This can be seen if you look closely at the case of Tucker's comments that anarchism was simply "consistent Manchesterianism." If this is done then a simple example of this potential confusion can be found. Tucker argued that anarchists "accused" the Manchester men "of being inconsistent," that while being in favour of laissez faire for "the labourer in order to reduce his wages" they did not believe "in liberty to compete with the capitalist in order to reduce his usury." [The Individualist Anarchists, p. 83] To be consistent in this case is to be something other -- and more demanding in terms of what is accepted as "freedom" -- than the average Manchesterian (i.e. a supporter of "free market" capitalism). Partisans of the subjective theory see things differently, of course, feeling justified in calling many things "free" that anarchists would not accept, and seeing "constraint" in what they simply thought of as "consistency."

Therefore it should be pretty clear that a "free market" will look somewhat different depending on your economic presuppositions. Ironically, therefore, "anarcho"-capitalists admit they do not agree with the likes of Spooner and Tucker on key premises, but then claim -- despite all that -- that it is anarchists who "reject" them. Moreover, the "anarcho"-capitalist simply dismisses all the reasoning that got Tucker there -- that is like trying to justify a law citing Leviticus but then saying "but of course all that God stuff is just absurd." You cannot have it both ways. And, of course, the "anarcho"-capitalist support for non-labour based economics allow them to side-step (and so ignore) much of what anarchists -- communists, collectivists, individualists, mutualists and syndicalists alike -- consider authoritarian and coercive about "actually existing" capitalism. But the difference in value theories is critical. No matter what they are called, it is pretty clear that individualist anarchist standards for the freedom of markets are far more demanding than those associated with even the freest capitalist market system.

In summary, the "free market" as sought by (say) Tucker would not be classed as a "free market" by right-wing "libertarians." So the term "free market" (and, of course, "socialism") can mean different things to different people. As such, it would be correct to state that all anarchists oppose the "free market" by definition as all anarchists oppose the capitalist "free market." And, just as correctly, "anarcho"-capitalists would oppose the mutualist "free market," arguing that it would be no such thing as it would be restrictive of property rights (capitalist property rights of course). For example, the question of resource use in a mutualist society is totally different than in a capitalist "free market" as landlordism would not exist. This is a restriction on capitalist property rights and a violation of a capitalist "free market." So a mutualist "free market" would not be considered so by right-wing "libertarians" due to the substantial differences in the rights on which it would be based (with no right to capitalist private property being the most important).

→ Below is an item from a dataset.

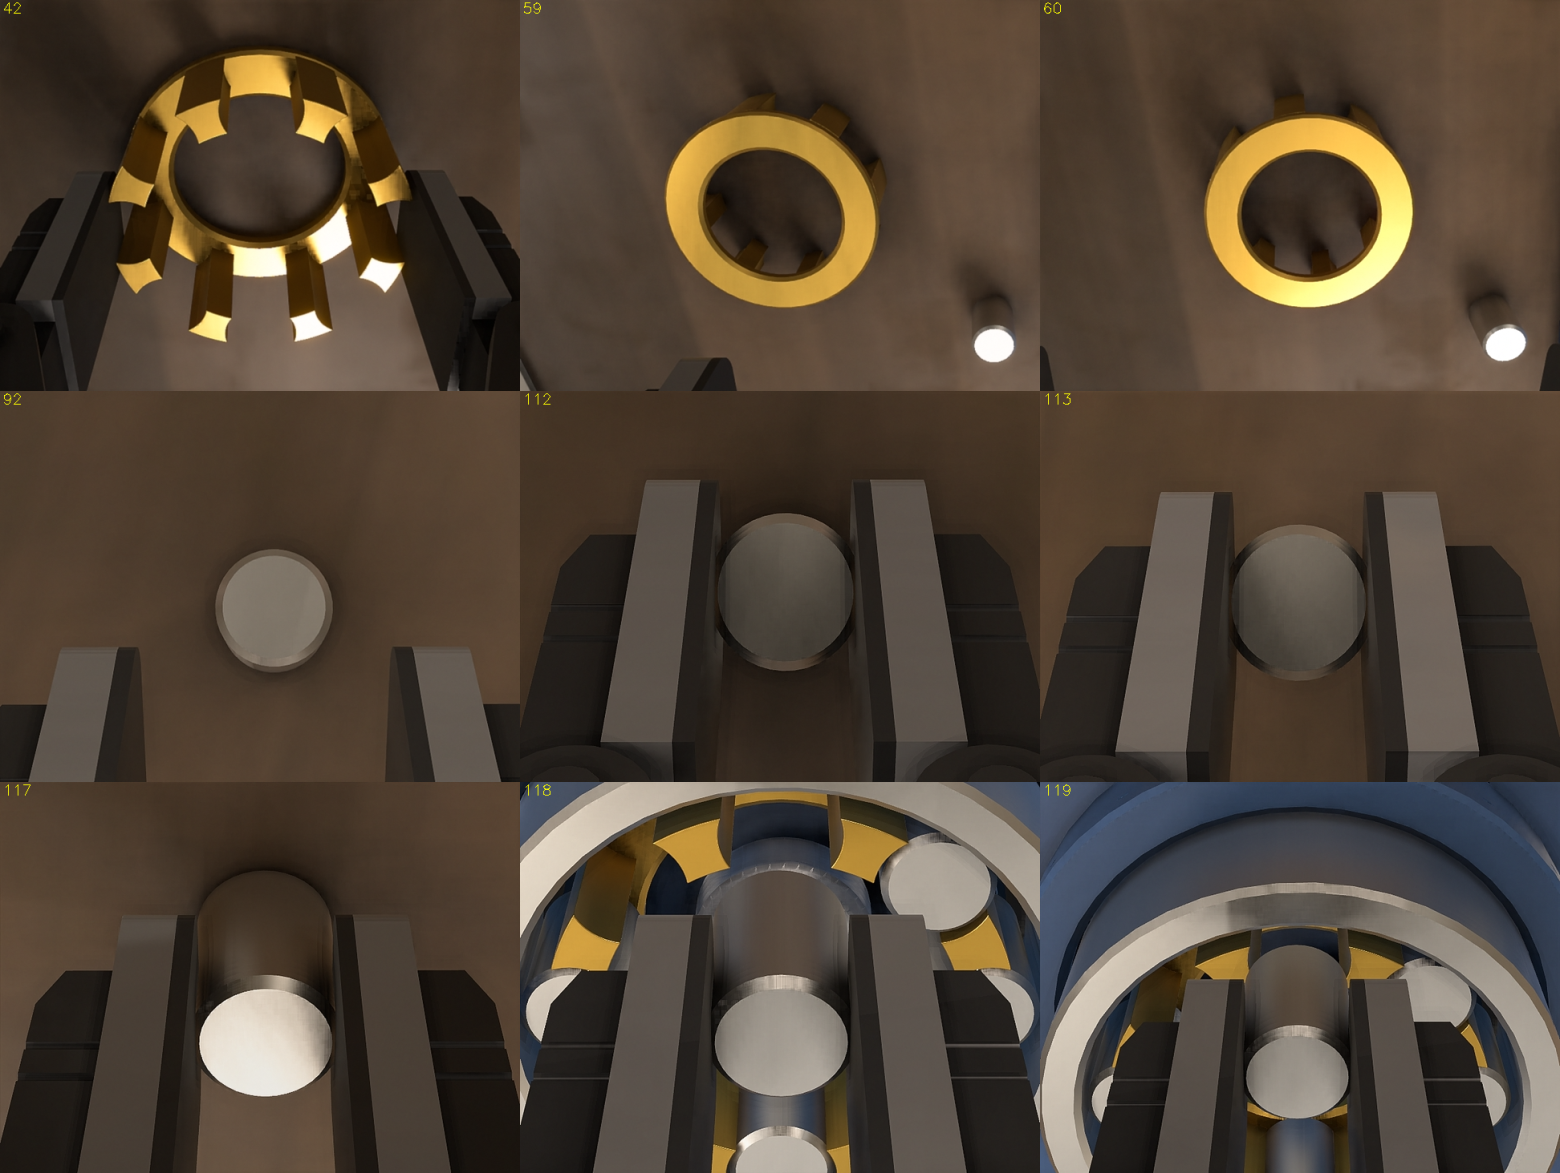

All this means that to go on and on about Tucker's (or Spooner's et al) feelings about a free market simply misses the point. No one denies that Tucker (or Spooner) was in favour of the "free market" but he did not mean the same kind of "free market" desired by "anarcho"-capitalism or that has existed under capitalism. For example, as we note in section G.4, Tucker was well aware of the impact of inequalities in wealth in the economy. In 1911 he argued that economic inequality was so large that it meant individualist anarchism was impossible. If, as "anarcho"-capitalists claim, Tucker supported the "free market" above all else then he would not have argued this point. Clearly, then, Tucker's support for the "free market" cannot be abstracted from his fundamental principles nor can it be equated with a "free market" based on capitalist property rights and massive inequalities in wealth (and so economic power). Thus individualist anarchist support for the free market does not mean support for a capitalist "free market."

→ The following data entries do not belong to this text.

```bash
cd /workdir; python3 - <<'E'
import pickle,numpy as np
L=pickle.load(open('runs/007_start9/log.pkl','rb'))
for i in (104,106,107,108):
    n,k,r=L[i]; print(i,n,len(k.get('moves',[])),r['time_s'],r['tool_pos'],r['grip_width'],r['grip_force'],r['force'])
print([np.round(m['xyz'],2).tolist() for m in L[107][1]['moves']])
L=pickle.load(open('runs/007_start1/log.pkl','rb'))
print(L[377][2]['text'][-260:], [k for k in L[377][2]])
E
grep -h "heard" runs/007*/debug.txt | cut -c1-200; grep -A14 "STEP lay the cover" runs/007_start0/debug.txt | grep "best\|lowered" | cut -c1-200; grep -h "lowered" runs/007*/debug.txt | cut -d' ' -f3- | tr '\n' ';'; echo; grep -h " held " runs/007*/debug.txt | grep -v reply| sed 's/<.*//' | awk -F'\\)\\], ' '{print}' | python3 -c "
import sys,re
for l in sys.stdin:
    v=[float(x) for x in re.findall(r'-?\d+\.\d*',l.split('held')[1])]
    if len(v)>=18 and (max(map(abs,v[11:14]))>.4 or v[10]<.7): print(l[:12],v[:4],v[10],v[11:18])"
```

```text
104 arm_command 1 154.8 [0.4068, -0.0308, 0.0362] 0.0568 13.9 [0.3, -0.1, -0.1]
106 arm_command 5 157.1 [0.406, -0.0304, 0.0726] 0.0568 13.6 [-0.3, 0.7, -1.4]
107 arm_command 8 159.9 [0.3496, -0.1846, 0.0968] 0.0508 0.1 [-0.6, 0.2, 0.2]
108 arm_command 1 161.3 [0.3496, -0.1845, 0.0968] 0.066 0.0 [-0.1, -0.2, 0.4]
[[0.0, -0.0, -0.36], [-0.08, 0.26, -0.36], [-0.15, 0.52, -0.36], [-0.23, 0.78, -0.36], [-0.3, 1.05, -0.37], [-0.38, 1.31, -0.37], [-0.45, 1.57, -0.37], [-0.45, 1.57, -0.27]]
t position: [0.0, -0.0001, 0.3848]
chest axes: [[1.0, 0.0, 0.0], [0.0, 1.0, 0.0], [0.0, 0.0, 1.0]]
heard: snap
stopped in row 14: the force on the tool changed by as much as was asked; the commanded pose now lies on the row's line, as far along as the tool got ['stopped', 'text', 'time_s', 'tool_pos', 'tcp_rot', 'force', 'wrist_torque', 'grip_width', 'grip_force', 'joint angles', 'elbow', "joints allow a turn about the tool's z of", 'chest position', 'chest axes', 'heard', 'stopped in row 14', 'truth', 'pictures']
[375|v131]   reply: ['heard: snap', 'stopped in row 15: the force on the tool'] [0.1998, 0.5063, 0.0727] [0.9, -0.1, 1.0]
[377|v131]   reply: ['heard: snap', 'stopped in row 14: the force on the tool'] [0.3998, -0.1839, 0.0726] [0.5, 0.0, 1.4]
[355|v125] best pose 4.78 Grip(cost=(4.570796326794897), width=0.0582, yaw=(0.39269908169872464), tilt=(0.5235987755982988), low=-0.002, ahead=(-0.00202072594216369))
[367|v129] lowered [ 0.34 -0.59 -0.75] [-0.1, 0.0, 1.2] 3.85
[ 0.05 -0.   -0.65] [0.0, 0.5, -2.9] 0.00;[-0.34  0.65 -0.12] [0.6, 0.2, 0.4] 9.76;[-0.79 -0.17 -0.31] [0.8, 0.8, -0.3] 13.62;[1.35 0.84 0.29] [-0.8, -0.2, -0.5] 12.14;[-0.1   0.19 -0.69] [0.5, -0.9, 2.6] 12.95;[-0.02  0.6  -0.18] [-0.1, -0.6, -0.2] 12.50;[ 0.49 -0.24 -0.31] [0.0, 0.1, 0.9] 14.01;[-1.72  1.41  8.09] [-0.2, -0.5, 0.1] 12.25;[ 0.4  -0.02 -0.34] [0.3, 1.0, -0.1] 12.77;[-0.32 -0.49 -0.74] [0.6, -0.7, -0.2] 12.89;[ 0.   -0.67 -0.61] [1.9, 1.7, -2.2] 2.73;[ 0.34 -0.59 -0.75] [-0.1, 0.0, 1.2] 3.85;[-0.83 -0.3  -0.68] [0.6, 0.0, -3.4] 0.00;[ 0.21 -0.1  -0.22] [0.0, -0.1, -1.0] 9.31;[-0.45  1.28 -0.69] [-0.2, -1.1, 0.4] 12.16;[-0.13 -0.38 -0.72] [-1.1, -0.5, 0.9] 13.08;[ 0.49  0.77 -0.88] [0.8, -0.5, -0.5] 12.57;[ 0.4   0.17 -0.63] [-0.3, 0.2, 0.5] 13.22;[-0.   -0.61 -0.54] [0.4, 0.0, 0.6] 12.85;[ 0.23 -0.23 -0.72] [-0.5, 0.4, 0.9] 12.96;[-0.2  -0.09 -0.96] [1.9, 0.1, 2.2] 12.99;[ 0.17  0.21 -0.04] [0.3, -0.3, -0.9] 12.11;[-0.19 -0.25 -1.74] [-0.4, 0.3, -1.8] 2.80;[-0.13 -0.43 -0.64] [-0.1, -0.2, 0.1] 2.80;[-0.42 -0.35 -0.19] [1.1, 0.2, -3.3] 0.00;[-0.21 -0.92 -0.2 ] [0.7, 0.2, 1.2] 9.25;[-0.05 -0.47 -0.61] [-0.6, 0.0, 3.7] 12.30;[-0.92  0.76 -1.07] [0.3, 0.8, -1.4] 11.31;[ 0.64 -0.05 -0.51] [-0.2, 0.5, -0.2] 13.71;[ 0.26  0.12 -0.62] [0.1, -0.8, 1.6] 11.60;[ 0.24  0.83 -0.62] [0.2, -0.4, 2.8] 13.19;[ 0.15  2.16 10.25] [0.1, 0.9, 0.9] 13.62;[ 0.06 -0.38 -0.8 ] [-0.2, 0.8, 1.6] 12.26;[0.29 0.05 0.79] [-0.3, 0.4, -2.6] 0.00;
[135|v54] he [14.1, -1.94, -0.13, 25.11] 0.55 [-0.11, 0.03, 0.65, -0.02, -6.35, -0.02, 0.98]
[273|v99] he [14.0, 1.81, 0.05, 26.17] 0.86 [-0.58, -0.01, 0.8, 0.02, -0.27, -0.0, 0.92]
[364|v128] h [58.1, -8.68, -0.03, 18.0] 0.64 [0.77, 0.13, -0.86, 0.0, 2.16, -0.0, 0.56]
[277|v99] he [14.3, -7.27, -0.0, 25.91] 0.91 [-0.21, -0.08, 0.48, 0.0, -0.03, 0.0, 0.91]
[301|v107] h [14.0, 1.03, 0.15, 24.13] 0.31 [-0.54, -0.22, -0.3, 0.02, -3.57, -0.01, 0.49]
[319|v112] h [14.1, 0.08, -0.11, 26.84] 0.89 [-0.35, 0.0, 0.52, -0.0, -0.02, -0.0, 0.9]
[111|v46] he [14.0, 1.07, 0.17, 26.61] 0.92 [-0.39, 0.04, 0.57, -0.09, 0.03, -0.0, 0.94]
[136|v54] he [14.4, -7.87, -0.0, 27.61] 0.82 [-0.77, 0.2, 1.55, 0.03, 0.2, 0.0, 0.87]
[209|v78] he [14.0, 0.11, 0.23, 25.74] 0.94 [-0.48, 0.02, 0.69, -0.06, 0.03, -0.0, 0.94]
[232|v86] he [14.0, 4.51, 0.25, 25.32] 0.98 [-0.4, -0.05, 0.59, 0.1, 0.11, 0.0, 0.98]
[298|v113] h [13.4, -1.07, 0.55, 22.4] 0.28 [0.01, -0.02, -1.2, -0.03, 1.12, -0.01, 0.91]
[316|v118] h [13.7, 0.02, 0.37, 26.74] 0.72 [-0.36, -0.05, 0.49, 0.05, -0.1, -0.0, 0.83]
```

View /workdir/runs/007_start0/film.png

Little wonder, then, that the likes of Tucker considered themselves socialists and stated numerous times that they were.

It could be argued that these self-proclaimed socialists did not, in fact, understand what socialism "really meant." For this to be the case, other, more obviously socialist, writers and thinkers would dismiss them as socialists. This, however, is not the case. Thus we find Karl Marx, for example, writing of "the socialism of Proudhon." [Capital, vol. 1, p. 161f] Engels talked about Proudhon being "the Socialist of the small peasant and master-craftsman" and of "the Proudhon school of Socialism." [Marx and Engels, Selected Works, p. 254 and p. 255] Bakunin talked about Proudhon's "socialism, based on individual and collective liberty and upon the spontaneous action of free associations." [Michael Bakunin: Selected Writings, p. 100] These renown socialists did not consider Proudhon's position to be in any way anti-socialist.

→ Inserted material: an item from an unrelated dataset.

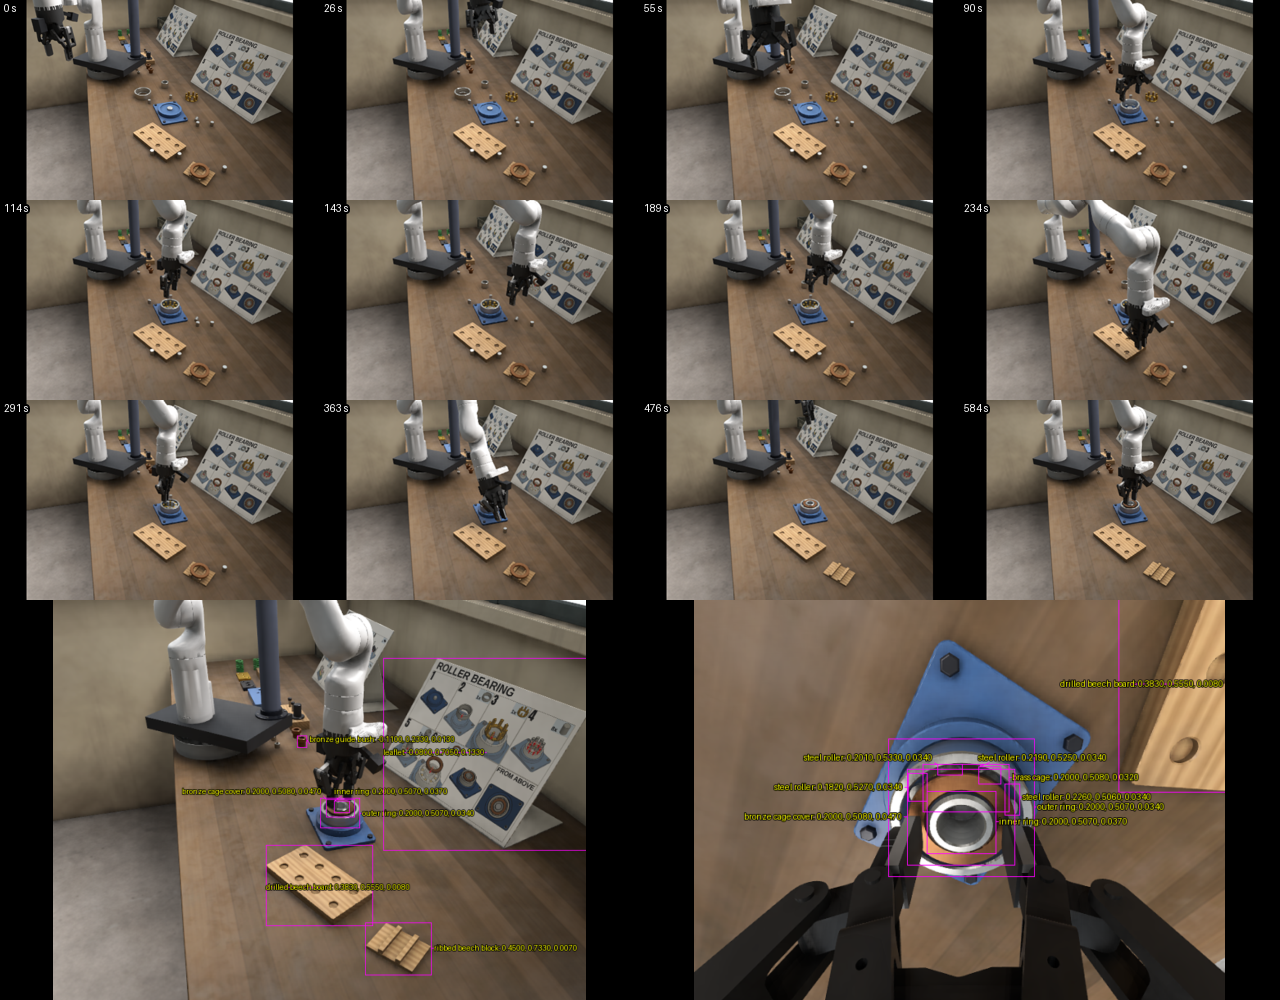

Looking at Tucker and the Individualist anarchists we discover that other socialists considered them socialists. Looking at Rudolf Rocker we discover him arguing that "it is not difficult to discover certain fundamental principles which are common to all of them and which divide them from all other varieties of socialism. They all agree on the point that man be given the full reward of his labour and recognise in this right the economic basis of all personal liberty. They all regard the free competition of individual and social forces as something inherent in human nature . . . They answered the socialists of other schools who saw in free competition one of the destructive elements of capitalist society that the evil lies in the fact we have too little rather than too much competition, since the power of monopoly has made competition impossible." [Pioneers of American Freedom, p. 160]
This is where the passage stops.